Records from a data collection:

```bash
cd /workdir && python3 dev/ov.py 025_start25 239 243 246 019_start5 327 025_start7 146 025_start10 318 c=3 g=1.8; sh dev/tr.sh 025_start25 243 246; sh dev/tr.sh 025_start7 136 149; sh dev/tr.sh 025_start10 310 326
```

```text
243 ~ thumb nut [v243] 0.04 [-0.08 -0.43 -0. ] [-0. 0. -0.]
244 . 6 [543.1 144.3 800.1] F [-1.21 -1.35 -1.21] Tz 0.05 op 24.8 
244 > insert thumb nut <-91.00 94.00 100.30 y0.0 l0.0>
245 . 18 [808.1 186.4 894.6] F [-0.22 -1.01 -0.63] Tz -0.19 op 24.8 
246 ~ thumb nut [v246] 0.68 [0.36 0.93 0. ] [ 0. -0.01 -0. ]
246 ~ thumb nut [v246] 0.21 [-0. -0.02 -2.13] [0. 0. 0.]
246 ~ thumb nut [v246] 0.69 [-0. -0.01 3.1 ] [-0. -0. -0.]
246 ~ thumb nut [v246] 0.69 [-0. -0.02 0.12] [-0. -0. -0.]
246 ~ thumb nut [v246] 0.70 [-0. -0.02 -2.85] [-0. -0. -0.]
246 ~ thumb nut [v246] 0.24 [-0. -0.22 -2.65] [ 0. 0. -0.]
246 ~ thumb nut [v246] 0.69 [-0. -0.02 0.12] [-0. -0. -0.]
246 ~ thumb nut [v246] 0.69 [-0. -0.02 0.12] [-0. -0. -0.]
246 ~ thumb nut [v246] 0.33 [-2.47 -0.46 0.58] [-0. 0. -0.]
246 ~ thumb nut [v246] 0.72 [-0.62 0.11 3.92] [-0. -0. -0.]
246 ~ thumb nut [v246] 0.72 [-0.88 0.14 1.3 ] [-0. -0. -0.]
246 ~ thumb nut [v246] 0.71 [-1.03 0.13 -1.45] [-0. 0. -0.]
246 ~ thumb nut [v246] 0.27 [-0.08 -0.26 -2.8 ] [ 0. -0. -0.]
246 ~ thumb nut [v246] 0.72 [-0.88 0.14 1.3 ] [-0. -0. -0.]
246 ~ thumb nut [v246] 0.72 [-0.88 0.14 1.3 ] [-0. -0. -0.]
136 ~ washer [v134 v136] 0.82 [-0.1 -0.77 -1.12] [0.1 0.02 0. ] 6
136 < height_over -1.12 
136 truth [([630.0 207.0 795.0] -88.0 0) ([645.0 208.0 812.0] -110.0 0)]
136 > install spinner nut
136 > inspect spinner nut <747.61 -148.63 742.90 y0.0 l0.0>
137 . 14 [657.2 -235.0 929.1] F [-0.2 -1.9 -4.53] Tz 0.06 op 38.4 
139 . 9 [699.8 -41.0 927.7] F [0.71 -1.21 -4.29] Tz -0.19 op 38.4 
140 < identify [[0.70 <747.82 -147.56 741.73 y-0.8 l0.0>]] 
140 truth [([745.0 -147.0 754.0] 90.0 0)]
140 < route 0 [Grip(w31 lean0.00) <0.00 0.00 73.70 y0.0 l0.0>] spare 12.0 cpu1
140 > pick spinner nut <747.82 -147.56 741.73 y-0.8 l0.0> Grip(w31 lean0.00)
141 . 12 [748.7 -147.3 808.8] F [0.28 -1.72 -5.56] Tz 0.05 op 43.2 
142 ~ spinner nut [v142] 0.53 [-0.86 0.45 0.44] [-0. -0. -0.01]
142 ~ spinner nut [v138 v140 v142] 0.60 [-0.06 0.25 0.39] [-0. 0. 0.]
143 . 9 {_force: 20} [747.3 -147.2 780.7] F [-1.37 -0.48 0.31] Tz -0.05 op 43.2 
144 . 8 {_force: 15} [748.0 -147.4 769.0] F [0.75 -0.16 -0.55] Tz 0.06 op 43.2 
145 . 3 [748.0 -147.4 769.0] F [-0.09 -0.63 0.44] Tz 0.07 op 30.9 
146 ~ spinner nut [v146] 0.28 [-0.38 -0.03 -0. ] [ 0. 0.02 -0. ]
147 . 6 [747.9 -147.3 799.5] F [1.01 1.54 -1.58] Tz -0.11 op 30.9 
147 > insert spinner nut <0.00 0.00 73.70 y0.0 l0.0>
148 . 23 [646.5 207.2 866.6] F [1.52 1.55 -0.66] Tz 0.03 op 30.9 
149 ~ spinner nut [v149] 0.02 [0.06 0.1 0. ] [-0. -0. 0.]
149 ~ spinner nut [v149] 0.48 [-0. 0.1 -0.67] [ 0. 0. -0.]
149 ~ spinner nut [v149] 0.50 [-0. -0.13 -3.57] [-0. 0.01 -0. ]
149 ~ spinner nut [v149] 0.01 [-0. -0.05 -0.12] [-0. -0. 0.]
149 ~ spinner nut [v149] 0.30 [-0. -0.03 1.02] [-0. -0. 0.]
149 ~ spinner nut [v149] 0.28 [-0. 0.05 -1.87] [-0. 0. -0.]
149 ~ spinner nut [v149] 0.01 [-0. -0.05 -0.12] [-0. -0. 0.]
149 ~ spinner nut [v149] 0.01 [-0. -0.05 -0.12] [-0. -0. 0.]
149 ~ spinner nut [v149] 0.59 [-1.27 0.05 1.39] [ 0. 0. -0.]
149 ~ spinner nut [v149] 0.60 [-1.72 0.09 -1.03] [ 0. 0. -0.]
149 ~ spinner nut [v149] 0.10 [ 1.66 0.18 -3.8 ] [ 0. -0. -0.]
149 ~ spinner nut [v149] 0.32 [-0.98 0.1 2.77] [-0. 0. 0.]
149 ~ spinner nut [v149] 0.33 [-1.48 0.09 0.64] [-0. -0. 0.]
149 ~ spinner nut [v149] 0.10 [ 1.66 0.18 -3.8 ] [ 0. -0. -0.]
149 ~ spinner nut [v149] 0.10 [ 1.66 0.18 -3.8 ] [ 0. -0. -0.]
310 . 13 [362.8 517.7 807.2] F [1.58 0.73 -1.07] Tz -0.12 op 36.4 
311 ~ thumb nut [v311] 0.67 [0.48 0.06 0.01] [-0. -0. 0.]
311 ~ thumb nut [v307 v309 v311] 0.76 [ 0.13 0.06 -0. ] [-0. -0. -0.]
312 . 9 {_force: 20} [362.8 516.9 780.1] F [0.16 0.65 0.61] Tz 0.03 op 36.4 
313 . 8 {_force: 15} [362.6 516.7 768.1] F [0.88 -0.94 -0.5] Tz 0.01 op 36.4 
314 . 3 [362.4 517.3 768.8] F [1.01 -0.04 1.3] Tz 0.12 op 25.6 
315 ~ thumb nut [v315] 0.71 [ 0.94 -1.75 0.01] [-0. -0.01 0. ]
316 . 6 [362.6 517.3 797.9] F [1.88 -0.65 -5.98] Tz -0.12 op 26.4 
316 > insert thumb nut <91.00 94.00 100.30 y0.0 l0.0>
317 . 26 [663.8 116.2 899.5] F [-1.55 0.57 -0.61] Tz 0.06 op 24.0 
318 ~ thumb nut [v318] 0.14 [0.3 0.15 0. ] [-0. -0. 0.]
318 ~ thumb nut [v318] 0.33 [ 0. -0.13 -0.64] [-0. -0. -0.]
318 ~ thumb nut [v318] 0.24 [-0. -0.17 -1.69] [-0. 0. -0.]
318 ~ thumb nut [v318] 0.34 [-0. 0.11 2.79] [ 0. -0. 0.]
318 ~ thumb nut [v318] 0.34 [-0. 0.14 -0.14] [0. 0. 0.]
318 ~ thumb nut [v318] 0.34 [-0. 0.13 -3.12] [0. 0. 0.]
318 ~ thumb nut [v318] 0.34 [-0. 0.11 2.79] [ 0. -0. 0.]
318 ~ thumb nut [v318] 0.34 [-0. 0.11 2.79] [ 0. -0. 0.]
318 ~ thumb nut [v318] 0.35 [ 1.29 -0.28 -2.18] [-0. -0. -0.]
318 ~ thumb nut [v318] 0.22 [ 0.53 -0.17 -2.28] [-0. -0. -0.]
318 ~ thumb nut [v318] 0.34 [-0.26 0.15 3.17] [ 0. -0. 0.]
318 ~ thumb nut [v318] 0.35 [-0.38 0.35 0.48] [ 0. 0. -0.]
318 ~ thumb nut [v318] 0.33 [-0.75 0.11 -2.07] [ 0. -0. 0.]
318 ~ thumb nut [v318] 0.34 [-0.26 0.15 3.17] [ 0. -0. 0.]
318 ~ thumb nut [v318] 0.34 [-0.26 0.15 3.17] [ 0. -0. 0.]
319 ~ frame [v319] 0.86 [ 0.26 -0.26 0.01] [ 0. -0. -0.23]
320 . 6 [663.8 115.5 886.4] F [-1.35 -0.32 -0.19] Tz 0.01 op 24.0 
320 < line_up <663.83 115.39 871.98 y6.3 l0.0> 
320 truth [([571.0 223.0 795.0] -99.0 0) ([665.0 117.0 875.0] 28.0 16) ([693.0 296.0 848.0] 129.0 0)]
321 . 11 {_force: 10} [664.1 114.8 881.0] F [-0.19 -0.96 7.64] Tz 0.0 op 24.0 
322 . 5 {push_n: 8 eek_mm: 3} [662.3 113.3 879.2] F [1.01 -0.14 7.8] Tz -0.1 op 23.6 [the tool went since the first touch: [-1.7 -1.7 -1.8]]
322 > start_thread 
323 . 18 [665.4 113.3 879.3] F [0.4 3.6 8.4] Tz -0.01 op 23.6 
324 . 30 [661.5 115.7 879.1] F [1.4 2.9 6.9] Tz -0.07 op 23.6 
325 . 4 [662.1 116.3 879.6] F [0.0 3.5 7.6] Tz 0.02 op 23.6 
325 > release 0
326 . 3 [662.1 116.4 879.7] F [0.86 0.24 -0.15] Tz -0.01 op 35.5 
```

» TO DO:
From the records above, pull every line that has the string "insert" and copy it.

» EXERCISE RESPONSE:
244 > insert thumb nut <-91.00 94.00 100.30 y0.0 l0.0>
147 > insert spinner nut <0.00 0.00 73.70 y0.0 l0.0>
316 > insert thumb nut <91.00 94.00 100.30 y0.0 l0.0>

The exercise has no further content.